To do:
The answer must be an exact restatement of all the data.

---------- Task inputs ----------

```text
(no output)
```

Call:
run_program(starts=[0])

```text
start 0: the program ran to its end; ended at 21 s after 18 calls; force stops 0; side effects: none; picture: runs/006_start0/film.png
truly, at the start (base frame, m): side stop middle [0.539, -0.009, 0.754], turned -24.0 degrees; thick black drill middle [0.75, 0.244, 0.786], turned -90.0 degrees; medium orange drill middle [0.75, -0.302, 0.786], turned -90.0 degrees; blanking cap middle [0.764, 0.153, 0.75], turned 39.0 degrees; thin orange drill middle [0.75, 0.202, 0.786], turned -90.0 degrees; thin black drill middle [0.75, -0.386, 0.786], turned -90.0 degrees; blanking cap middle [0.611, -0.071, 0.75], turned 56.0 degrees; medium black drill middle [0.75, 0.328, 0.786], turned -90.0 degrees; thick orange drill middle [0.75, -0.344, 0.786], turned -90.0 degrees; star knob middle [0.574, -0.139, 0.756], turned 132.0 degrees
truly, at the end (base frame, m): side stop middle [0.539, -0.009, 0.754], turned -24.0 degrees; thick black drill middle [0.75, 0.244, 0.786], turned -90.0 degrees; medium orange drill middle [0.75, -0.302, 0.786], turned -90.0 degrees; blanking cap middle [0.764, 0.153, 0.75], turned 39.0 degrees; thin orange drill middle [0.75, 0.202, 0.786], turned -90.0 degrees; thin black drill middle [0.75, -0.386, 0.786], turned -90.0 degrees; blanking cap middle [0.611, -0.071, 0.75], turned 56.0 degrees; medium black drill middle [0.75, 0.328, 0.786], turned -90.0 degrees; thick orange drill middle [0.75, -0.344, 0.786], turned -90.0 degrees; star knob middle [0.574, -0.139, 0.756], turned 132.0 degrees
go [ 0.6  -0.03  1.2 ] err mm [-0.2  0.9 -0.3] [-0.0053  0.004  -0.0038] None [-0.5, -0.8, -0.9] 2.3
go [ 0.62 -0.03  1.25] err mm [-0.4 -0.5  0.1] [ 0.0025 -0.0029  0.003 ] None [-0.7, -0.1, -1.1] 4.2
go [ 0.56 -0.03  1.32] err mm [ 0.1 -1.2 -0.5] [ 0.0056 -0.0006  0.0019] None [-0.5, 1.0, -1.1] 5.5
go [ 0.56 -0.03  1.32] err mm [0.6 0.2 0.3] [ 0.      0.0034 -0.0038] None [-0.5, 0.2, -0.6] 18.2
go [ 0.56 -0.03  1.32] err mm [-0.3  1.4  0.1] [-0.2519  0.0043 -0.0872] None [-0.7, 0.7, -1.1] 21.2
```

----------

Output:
```text
(no output)
```

Call:
run_program(starts=[0])

```text
start 0: the program ran to its end; ended at 21 s after 18 calls; force stops 0; side effects: none; picture: runs/006_start0/film.png
truly, at the start (base frame, m): side stop middle [0.539, -0.009, 0.754], turned -24.0 degrees; thick black drill middle [0.75, 0.244, 0.786], turned -90.0 degrees; medium orange drill middle [0.75, -0.302, 0.786], turned -90.0 degrees; blanking cap middle [0.764, 0.153, 0.75], turned 39.0 degrees; thin orange drill middle [0.75, 0.202, 0.786], turned -90.0 degrees; thin black drill middle [0.75, -0.386, 0.786], turned -90.0 degrees; blanking cap middle [0.611, -0.071, 0.75], turned 56.0 degrees; medium black drill middle [0.75, 0.328, 0.786], turned -90.0 degrees; thick orange drill middle [0.75, -0.344, 0.786], turned -90.0 degrees; star knob middle [0.574, -0.139, 0.756], turned 132.0 degrees
truly, at the end (base frame, m): side stop middle [0.539, -0.009, 0.754], turned -24.0 degrees; thick black drill middle [0.75, 0.244, 0.786], turned -90.0 degrees; medium orange drill middle [0.75, -0.302, 0.786], turned -90.0 degrees; blanking cap middle [0.764, 0.153, 0.75], turned 39.0 degrees; thin orange drill middle [0.75, 0.202, 0.786], turned -90.0 degrees; thin black drill middle [0.75, -0.386, 0.786], turned -90.0 degrees; blanking cap middle [0.611, -0.071, 0.75], turned 56.0 degrees; medium black drill middle [0.75, 0.328, 0.786], turned -90.0 degrees; thick orange drill middle [0.75, -0.344, 0.786], turned -90.0 degrees; star knob middle [0.574, -0.139, 0.756], turned 132.0 degrees
go [ 0.6  -0.03  1.2 ] err mm [-0.2  0.9 -0.3] [-0.0053  0.004  -0.0038] None [-0.5, -0.8, -0.9] 2.3
go [ 0.62 -0.03  1.25] err mm [-0.4 -0.5  0.1] [ 0.0025 -0.0029  0.003 ] None [-0.7, -0.1, -1.1] 4.2
go [ 0.56 -0.03  1.32] err mm [ 0.1 -1.2 -0.5] [ 0.0056 -0.0006  0.0019] None [-0.5, 1.0, -1.1] 5.5
go [ 0.56 -0.03  1.32] err mm [0.6 0.2 0.3] [ 0.      0.0034 -0.0038] None [-0.5, 0.2, -0.6] 18.2
go [ 0.56 -0.03  1.32] err mm [-0.3  1.4  0.1] [-0.2519  0.0043 -0.0872] None [-0.7, 0.7, -1.1] 21.2
```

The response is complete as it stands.